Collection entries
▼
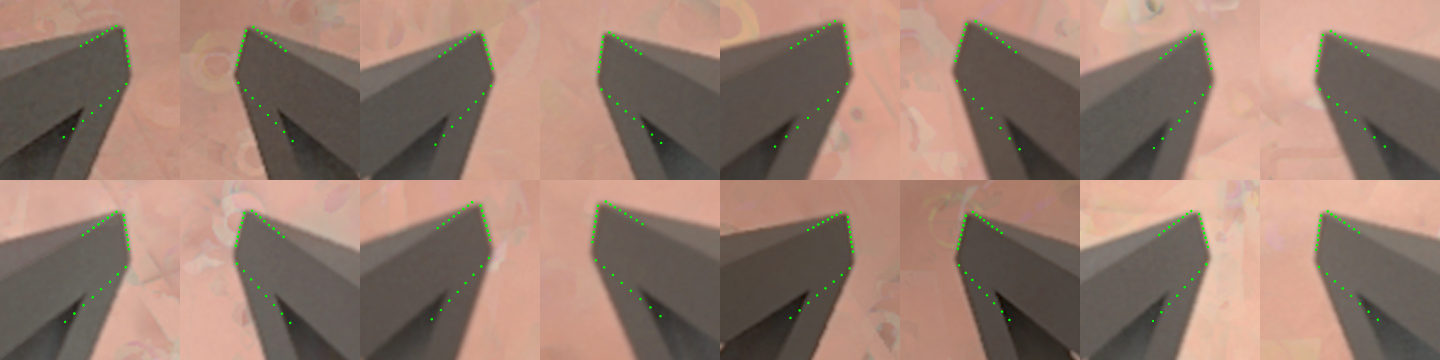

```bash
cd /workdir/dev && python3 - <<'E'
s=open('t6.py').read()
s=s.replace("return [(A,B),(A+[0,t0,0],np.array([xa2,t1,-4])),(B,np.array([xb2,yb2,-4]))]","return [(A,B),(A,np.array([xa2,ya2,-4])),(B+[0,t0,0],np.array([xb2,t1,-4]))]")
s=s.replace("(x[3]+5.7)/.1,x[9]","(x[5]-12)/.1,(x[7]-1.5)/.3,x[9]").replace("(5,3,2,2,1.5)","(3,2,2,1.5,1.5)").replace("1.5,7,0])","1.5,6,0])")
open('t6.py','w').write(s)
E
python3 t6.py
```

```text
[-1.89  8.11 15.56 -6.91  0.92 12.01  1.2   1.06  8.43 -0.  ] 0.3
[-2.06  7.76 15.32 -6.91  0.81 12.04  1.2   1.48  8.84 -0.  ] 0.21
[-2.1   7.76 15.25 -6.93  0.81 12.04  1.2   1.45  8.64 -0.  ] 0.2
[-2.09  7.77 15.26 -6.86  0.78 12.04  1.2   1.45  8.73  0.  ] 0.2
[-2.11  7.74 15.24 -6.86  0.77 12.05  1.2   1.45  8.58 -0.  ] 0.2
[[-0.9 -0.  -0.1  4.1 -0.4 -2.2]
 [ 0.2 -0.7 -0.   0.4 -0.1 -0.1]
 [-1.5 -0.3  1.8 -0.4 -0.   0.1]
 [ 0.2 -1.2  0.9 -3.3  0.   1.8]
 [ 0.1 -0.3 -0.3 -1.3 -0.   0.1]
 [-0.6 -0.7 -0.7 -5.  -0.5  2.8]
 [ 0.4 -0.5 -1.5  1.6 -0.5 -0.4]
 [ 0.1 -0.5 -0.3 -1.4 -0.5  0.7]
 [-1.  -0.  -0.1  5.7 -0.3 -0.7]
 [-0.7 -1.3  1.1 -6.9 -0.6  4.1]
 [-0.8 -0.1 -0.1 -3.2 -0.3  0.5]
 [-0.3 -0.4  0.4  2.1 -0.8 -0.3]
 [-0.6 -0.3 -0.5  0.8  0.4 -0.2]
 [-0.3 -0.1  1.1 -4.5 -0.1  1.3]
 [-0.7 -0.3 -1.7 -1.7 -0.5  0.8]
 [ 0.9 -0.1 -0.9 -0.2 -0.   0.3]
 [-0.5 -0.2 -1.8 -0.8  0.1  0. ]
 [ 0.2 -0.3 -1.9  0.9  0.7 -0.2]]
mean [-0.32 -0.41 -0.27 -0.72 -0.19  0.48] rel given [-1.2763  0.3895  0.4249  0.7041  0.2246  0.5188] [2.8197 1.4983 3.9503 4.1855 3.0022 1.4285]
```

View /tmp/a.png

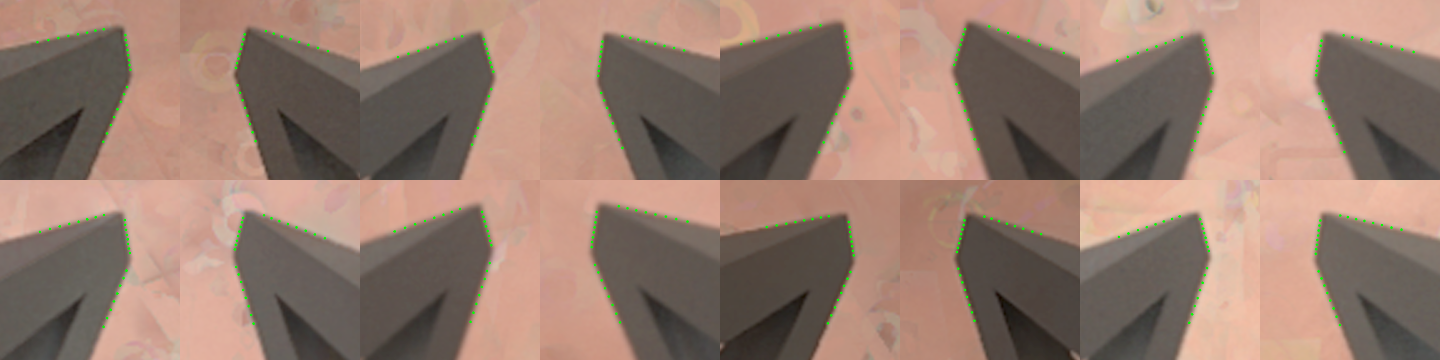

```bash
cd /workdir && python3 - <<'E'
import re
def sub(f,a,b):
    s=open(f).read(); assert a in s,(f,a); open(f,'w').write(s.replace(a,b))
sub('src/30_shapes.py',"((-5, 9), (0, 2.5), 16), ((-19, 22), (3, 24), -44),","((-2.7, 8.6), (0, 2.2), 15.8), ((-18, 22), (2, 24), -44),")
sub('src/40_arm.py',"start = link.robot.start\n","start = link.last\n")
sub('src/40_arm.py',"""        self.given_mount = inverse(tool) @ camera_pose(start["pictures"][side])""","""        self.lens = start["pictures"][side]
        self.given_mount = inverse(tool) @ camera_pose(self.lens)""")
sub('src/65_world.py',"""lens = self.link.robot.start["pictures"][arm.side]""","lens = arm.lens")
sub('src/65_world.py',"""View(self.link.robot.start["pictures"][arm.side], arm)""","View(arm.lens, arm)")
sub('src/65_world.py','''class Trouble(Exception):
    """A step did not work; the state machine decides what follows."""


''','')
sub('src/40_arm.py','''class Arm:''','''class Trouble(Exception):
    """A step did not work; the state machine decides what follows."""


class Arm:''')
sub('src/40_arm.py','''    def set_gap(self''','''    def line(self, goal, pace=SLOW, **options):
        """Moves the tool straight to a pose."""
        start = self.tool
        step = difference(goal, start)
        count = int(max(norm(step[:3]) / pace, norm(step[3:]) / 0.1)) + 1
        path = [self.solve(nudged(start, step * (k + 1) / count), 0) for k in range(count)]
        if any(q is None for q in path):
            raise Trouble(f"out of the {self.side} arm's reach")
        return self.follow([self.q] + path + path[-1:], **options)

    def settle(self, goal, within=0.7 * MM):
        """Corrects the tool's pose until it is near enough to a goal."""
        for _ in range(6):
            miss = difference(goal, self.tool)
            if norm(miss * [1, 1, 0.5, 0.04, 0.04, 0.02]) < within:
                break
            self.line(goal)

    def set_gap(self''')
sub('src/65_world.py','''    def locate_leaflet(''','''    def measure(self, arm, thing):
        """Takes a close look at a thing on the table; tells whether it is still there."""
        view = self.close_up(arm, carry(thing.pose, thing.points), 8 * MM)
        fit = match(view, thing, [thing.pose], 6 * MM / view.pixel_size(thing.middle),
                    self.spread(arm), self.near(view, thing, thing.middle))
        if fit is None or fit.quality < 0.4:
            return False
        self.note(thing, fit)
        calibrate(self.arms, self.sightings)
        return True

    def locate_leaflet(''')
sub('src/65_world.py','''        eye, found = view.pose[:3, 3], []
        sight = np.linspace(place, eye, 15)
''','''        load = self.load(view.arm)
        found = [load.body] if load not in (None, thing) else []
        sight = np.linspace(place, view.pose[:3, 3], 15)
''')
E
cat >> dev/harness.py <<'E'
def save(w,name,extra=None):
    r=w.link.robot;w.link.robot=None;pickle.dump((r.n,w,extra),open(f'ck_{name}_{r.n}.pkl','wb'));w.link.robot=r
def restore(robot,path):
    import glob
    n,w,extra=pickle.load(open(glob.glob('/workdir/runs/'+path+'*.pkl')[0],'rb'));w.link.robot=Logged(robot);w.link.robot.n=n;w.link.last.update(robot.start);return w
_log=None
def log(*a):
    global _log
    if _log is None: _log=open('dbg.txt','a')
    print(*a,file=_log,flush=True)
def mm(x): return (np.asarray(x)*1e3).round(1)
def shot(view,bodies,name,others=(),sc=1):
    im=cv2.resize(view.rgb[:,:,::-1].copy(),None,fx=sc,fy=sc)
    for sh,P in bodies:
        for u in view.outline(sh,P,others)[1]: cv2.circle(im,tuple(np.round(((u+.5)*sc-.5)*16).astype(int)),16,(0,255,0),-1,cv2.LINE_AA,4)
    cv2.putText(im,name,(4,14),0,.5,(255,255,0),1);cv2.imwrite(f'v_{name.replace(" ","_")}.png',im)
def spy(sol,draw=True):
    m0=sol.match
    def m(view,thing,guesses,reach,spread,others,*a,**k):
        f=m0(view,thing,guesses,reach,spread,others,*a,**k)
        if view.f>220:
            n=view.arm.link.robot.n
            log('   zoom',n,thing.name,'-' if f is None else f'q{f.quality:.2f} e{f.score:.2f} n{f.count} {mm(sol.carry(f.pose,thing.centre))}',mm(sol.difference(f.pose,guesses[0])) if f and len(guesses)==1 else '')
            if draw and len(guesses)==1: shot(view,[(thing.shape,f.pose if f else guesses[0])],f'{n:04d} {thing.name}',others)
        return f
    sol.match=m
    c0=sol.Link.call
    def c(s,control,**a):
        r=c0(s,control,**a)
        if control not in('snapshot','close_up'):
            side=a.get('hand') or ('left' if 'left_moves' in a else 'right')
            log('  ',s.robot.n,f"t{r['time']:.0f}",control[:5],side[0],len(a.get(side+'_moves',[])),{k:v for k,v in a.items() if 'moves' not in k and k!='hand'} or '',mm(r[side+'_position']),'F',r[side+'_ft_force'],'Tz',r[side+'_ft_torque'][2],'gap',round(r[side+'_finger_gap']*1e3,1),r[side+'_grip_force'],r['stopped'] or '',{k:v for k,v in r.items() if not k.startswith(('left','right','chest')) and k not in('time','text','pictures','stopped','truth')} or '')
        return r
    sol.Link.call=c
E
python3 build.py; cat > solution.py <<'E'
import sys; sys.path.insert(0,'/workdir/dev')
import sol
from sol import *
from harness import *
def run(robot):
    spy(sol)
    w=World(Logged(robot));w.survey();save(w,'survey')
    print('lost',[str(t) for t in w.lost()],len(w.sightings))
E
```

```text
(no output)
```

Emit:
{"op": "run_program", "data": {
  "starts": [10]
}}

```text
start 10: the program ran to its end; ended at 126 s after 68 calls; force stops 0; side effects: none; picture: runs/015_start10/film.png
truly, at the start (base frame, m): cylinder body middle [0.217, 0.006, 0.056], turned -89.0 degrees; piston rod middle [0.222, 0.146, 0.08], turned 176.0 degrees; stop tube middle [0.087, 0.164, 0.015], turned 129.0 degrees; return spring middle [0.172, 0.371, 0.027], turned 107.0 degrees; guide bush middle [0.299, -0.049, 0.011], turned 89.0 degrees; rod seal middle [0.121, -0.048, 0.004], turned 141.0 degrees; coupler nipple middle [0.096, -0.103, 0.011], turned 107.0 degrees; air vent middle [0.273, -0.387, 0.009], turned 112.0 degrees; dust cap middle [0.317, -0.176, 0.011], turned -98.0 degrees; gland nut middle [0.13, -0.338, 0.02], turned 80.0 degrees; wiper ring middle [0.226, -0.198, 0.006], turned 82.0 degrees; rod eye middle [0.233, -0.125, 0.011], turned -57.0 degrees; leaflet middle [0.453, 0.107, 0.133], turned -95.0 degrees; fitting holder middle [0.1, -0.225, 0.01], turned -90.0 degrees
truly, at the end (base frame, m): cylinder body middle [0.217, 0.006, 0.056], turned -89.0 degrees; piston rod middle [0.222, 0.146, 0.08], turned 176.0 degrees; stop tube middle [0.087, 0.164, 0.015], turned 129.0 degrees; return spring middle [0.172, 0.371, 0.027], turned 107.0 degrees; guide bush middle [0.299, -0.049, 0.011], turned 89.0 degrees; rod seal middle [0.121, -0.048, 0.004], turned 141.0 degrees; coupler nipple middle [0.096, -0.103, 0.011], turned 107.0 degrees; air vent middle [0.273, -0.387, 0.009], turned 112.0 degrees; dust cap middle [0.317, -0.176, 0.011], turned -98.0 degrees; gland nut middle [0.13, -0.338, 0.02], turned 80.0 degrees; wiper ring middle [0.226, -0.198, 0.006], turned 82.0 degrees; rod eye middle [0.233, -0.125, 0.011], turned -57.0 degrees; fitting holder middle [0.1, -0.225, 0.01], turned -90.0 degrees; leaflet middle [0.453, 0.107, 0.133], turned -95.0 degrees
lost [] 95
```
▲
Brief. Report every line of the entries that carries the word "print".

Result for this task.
    print(*a,file=_log,flush=True)
    print('lost',[str(t) for t in w.lost()],len(w.sightings))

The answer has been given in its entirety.